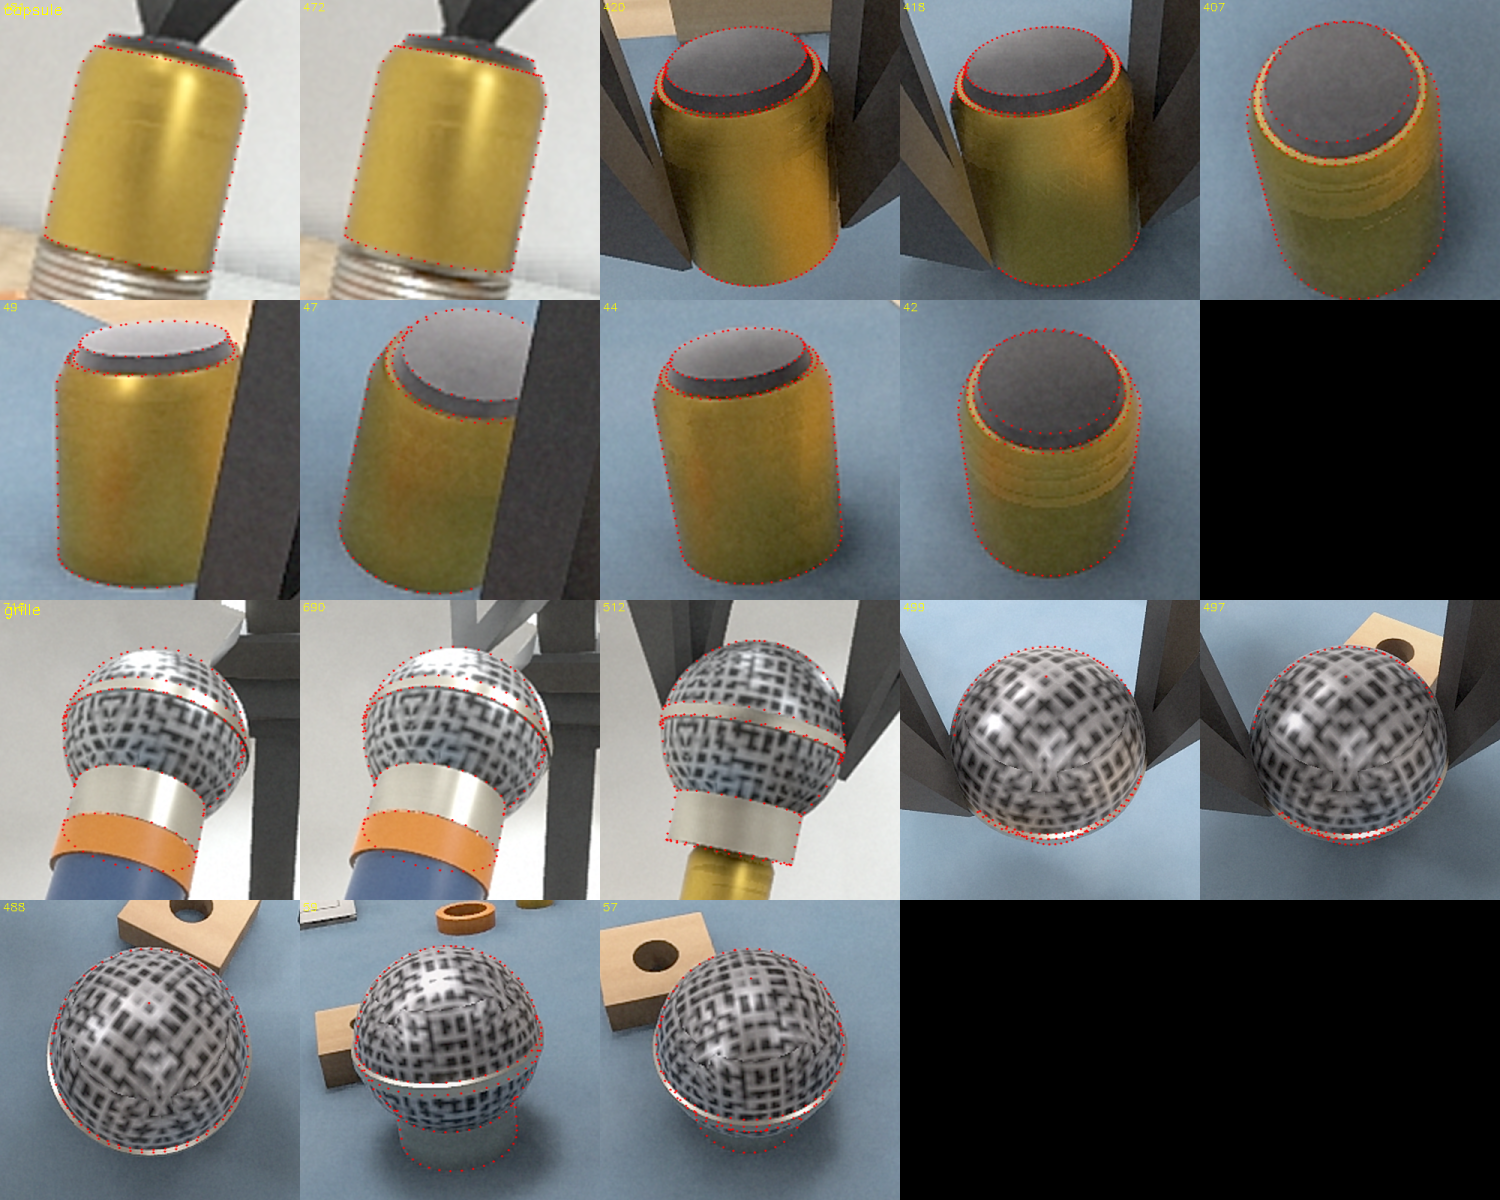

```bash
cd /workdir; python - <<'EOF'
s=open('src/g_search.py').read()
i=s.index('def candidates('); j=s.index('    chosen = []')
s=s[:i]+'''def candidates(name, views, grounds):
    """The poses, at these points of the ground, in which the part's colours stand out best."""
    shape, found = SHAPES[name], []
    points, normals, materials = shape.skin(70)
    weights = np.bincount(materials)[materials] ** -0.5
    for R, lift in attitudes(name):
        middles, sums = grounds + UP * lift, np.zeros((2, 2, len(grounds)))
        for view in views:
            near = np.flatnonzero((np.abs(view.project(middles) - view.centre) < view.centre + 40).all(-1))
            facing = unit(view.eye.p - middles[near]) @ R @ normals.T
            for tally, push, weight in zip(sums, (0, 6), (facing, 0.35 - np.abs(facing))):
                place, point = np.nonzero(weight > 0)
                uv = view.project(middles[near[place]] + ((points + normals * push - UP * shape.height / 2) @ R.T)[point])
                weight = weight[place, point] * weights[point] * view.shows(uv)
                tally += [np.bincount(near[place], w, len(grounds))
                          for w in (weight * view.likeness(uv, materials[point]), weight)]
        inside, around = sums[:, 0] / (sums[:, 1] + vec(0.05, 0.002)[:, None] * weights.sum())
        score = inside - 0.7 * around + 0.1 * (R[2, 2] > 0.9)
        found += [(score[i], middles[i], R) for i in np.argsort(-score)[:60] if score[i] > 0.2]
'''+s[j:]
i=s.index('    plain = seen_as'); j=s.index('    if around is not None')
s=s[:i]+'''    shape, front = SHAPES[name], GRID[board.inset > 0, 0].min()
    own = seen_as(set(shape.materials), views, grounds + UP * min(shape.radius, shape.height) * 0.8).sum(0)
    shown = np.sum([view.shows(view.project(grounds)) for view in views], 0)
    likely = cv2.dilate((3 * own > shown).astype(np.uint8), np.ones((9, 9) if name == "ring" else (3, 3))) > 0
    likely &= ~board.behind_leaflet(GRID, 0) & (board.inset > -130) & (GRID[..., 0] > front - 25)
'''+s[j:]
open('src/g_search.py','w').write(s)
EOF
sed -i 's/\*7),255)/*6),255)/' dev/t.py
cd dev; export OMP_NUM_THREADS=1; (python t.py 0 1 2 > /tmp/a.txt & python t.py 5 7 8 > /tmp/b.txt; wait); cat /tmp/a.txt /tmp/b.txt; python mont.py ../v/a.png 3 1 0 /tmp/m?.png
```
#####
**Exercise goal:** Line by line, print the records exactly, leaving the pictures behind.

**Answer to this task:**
```bash
cd /workdir; python - <<'EOF'
s=open('src/g_search.py').read()
i=s.index('def candidates('); j=s.index('    chosen = []')
s=s[:i]+'''def candidates(name, views, grounds):
    """The poses, at these points of the ground, in which the part's colours stand out best."""
    shape, found = SHAPES[name], []
    points, normals, materials = shape.skin(70)
    weights = np.bincount(materials)[materials] ** -0.5
    for R, lift in attitudes(name):
        middles, sums = grounds + UP * lift, np.zeros((2, 2, len(grounds)))
        for view in views:
            near = np.flatnonzero((np.abs(view.project(middles) - view.centre) < view.centre + 40).all(-1))
            facing = unit(view.eye.p - middles[near]) @ R @ normals.T
            for tally, push, weight in zip(sums, (0, 6), (facing, 0.35 - np.abs(facing))):
                place, point = np.nonzero(weight > 0)
                uv = view.project(middles[near[place]] + ((points + normals * push - UP * shape.height / 2) @ R.T)[point])
                weight = weight[place, point] * weights[point] * view.shows(uv)
                tally += [np.bincount(near[place], w, len(grounds))
                          for w in (weight * view.likeness(uv, materials[point]), weight)]
        inside, around = sums[:, 0] / (sums[:, 1] + vec(0.05, 0.002)[:, None] * weights.sum())
        score = inside - 0.7 * around + 0.1 * (R[2, 2] > 0.9)
        found += [(score[i], middles[i], R) for i in np.argsort(-score)[:60] if score[i] > 0.2]
'''+s[j:]
i=s.index('    plain = seen_as'); j=s.index('    if around is not None')
s=s[:i]+'''    shape, front = SHAPES[name], GRID[board.inset > 0, 0].min()
    own = seen_as(set(shape.materials), views, grounds + UP * min(shape.radius, shape.height) * 0.8).sum(0)
    shown = np.sum([view.shows(view.project(grounds)) for view in views], 0)
    likely = cv2.dilate((3 * own > shown).astype(np.uint8), np.ones((9, 9) if name == "ring" else (3, 3))) > 0
    likely &= ~board.behind_leaflet(GRID, 0) & (board.inset > -130) & (GRID[..., 0] > front - 25)
'''+s[j:]
open('src/g_search.py','w').write(s)
EOF
sed -i 's/\*7),255)/*6),255)/' dev/t.py
cd dev; export OMP_NUM_THREADS=1; (python t.py 0 1 2 > /tmp/a.txt & python t.py 5 7 8 > /tmp/b.txt; wait); cat /tmp/a.txt /tmp/b.txt; python mont.py ../v/a.png 3 1 0 /tmp/m?.png
```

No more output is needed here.